Text by Tony Lai
Image by Freepik
There are many definitions of strategy and for the purpose of this article, I will use the classic Michael Porter definition – which is the search for a unique and relevant position in the market in order to differentiate itself for competitive advantage.
Strategy is the link between intent and outcome. It is about how an organisation goes about getting things done. It is the combination of choices that determine product lines, distribution channels, country approach, supply chain model, consumer segments and even revenue and cost models. It is the thinking behind the whole system that is put in place for a company to deliver the outcomes it wants to deliver. Investors, shareholders and even consumers will subsequently scrutinise the strategy – the believability around whether goals will be delivered well. This is why strategy is crucial for organisations.

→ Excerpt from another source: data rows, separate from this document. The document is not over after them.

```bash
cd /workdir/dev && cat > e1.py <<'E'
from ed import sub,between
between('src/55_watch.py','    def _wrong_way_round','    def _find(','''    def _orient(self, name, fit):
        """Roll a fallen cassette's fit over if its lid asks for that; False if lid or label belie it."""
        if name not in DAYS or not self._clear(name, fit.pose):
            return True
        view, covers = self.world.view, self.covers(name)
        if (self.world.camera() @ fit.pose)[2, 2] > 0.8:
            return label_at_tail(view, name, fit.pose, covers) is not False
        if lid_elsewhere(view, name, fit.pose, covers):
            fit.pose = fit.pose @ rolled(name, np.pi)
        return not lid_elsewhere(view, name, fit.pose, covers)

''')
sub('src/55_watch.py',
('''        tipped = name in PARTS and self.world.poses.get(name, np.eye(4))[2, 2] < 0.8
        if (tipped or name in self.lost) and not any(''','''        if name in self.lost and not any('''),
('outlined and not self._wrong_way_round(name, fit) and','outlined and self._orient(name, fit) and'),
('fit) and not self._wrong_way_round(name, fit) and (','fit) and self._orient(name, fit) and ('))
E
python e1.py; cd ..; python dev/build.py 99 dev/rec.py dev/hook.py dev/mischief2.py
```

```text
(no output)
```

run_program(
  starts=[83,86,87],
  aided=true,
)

And yet I have found strategy to be elusive in the social sector and that frightens me. I admit that this preliminary view has come from a research project of engaging with 30-40 social organisations across six Southeast Asian cities over the last seven months. As the research carries on, perhaps my nerves would be calmed when I discover that my fears are unfounded. But until that moment arrives, my current realisation is that many social organisations enjoy amplifying problems and simplifying solutions – with little to no thinking on strategy. Here are some of the observations I have:
Talking Up the Problem
While it is good that the leaders of many social enterprises or non-profit organisations are aware of the issue they are attempting to resolve, many have spent more time ‘marketing’ this problem as a method of soliciting funds or recruiting volunteers. This has resulted in several leaders of social organisations talking up the problem with tremendous amount of data and research as a means of justifying the existence of their effort.
Executing An Idea Not a Solution
While all efforts should be applauded, my early observations seem to suggest that there is a preference for most of these organisations to pigeon hole their ‘solutions’ to education-based, training-based or services industry-based ones. On many occasions, these social organisations do not attempt to look at how the problem could be resolved other than what they can do for the victims of the problem and how education or training becomes the most logical and obvious conclusion. The eventual outcome within a city is a proliferation of social organisations providing education and/or training programmes to victims regardless of what the core problem is. Others add a services component (like a restaurant, bakery, etc.) to provide jobs. The result is the execution of a series of ideas rather than the delivery of a pipeline of integrated solutions.
Liberties of Intentions
What appear to drive these social organisations are their articulated intentions, such as “empowering victims”. Many of these intentions are not measurable in any real way and hence they serve more as inspiring goals for staff and donors rather than a strategic direction for change. Furthermore the link between how education and/or training actually empower the victims is assumed rather than proven since the rigour of what ’empowerment’ means is not mentioned. One cannot help but ask if education is seemingly the best and only answer, what is the real problem?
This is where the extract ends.